Mühür önemlidir gardaş.
Mühür kimdeyse padişah odur…
O mühürdür ki çok kelleler götürmüştür.
Mührü ele almak için çok kan akmıştır bazen…
Günümüzde de mühür önemini korumaktadır.
Eline bir mühür alabilmiş isen rahatsın demektir.
Sırtını devlete yaslayıp, önüne mührü koydum mu senden iyisi yoktur.
Keşke şu mührü önemini ve kerametini bilenlere teslim etsek…
Öbür türlüsü vatandaşa eziyet ve külfet oluyor.
Hani bürokrasi diyoruz ya sürekli, hah işte o bürokrasi birazda bu mühürden başlıyor işte.
Dün bir devlet kurumuna işimiz düştü ve kaşe mühür işleriyle uğraştık.
Allahtan tipimiz ve kılığımız gazeteciye benzemiyor da bize standart vatandaş muamelesi yapıyorlar.
Öyle olunca nerede ne sıkıntı var, nerede neler yapılıyor sivil müfettiş gibi gözlemleme şansı yakalıyorum.
Eğer gazeteci olduğumu bilsinler bunların hiçbirisiyle karşılaşmam emin olun.

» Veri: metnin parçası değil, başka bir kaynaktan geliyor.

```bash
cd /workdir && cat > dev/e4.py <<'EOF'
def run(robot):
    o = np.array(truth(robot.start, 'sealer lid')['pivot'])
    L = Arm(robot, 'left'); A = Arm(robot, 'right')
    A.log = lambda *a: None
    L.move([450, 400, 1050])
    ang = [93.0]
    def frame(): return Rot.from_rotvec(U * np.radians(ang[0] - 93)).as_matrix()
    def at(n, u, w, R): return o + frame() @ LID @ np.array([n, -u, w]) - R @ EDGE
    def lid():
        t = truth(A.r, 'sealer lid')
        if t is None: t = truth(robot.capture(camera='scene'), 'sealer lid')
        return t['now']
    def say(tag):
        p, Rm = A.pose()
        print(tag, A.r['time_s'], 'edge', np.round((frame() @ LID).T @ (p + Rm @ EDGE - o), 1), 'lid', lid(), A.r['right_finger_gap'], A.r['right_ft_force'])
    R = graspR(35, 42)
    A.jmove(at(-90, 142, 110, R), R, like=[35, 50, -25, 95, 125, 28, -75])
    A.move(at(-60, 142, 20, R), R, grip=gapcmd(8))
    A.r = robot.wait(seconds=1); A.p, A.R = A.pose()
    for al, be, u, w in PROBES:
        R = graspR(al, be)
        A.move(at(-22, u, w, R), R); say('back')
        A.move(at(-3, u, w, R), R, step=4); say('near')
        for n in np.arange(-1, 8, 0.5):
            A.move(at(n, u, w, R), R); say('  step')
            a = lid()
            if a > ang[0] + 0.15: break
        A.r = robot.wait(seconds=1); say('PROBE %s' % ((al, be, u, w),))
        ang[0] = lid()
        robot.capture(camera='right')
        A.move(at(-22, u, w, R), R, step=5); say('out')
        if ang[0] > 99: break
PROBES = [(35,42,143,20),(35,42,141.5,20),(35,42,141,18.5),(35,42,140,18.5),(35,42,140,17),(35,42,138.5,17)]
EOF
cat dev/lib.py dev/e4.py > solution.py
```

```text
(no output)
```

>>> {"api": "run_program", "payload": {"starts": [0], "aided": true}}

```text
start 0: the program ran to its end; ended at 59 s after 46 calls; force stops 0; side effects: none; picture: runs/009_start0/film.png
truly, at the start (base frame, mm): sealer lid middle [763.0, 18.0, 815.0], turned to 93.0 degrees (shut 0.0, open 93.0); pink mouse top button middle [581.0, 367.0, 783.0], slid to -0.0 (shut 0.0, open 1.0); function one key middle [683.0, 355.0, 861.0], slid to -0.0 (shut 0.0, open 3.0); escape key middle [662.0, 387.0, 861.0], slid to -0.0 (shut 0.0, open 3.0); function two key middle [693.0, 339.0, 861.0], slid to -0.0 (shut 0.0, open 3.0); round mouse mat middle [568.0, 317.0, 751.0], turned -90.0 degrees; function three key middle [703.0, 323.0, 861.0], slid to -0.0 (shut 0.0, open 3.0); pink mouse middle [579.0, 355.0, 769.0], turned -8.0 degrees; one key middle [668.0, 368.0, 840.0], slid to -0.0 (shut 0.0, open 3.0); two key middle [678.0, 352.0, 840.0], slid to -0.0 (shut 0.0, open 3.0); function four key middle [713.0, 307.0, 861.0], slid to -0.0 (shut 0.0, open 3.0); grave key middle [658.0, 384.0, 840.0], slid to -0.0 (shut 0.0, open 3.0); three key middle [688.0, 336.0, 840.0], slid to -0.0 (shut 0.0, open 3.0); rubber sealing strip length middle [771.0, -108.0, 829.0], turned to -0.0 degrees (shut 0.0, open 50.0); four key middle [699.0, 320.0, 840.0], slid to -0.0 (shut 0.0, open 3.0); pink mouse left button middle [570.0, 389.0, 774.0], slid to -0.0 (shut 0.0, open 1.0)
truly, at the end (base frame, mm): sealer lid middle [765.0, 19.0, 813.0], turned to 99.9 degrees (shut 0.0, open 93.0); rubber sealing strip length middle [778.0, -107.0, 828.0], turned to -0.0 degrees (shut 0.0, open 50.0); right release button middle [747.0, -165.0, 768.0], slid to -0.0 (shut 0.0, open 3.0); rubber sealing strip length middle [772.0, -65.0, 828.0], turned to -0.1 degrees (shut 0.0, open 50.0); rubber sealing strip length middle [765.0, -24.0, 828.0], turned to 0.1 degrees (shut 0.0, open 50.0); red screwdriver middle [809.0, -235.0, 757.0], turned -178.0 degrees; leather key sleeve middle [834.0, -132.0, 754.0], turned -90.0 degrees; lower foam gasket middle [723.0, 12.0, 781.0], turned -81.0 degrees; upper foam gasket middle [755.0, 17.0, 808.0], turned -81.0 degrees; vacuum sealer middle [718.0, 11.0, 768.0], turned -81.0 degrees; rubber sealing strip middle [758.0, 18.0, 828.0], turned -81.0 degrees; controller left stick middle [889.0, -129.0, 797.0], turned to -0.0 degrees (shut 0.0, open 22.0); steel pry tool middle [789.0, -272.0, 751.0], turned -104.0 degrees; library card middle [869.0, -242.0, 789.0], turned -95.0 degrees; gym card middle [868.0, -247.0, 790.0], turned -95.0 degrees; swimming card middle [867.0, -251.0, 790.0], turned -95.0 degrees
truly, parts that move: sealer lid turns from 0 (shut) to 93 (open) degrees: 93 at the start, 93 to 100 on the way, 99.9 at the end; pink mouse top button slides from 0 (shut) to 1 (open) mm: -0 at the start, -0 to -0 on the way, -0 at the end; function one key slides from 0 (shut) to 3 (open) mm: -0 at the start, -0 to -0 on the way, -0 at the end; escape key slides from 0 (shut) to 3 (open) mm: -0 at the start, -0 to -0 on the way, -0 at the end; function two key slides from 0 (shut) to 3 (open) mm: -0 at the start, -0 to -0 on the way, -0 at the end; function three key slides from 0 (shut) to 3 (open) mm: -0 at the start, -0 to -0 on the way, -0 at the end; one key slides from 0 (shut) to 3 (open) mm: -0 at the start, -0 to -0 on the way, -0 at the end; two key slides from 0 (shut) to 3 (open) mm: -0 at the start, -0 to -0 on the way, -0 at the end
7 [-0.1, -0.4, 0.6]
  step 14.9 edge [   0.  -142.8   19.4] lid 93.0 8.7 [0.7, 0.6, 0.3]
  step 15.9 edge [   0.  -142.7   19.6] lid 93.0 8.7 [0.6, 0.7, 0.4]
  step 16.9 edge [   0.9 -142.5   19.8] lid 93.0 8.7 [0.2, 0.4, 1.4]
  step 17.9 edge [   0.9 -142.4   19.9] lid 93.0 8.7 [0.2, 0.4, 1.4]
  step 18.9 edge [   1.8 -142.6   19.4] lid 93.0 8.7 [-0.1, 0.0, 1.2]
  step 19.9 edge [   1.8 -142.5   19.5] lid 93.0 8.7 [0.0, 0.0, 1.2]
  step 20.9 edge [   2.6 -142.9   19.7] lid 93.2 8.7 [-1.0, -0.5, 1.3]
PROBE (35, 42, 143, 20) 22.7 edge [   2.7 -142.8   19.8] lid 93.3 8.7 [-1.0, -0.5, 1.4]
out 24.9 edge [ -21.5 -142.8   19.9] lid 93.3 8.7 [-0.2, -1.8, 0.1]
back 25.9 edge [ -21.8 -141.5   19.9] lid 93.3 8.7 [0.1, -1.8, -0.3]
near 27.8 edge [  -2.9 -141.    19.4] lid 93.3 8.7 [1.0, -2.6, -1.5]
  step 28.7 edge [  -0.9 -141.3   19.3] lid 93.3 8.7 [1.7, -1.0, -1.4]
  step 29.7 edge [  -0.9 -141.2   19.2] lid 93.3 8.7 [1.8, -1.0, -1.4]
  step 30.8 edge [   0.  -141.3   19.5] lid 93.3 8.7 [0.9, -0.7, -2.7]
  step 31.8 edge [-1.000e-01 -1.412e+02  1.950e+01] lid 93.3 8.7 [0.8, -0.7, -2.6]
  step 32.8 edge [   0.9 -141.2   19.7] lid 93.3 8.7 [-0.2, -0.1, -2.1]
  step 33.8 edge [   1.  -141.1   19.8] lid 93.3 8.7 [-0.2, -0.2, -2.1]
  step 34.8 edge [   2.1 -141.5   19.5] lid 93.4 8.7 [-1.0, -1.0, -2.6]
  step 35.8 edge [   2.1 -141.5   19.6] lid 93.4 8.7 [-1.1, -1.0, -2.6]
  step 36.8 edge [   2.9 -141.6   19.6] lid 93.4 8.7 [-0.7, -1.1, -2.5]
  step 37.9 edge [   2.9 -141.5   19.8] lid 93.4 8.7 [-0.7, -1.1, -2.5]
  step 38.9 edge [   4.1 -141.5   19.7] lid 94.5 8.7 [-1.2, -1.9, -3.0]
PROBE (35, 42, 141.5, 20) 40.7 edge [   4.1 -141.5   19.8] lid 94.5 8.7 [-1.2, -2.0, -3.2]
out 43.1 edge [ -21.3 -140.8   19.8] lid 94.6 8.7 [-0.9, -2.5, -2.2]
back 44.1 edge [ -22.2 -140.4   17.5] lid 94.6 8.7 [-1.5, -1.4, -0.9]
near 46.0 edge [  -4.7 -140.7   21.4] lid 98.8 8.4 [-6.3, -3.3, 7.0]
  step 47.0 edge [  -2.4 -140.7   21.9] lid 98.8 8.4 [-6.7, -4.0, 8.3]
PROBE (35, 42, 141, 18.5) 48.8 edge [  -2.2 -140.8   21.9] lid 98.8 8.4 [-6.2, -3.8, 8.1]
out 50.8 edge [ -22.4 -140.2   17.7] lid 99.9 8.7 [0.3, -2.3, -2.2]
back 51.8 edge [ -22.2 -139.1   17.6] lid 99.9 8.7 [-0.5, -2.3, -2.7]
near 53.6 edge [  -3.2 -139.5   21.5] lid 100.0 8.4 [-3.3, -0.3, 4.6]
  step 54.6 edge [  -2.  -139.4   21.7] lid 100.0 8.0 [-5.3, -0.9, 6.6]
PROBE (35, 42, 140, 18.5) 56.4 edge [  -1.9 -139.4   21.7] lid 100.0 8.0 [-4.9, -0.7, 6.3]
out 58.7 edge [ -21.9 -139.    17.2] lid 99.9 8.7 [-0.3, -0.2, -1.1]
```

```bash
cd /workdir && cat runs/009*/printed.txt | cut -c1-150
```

Çünkü burası küçük vilayet olduğu için gazeteciyi gören memur kontrollü bir havaya geçer hemen.
Gazeteciye çayını ısmarlar ve çayını içene kadar da ne işi varsa anında halleder.
Yani doğru olmayan bir davranış sergiler…
Neyse, dönelim bizim mühür işine…
Evrakı aldığımda üzerinde imza bile değil kuru bir paraf görünce bir soru yönelttim.
Evraka mühür veya kaşe lazım gerektiğini söylediğimde işini bilir bilmiş bir edayla böyle bir şeye gerek olmadığı yanıtını verdi.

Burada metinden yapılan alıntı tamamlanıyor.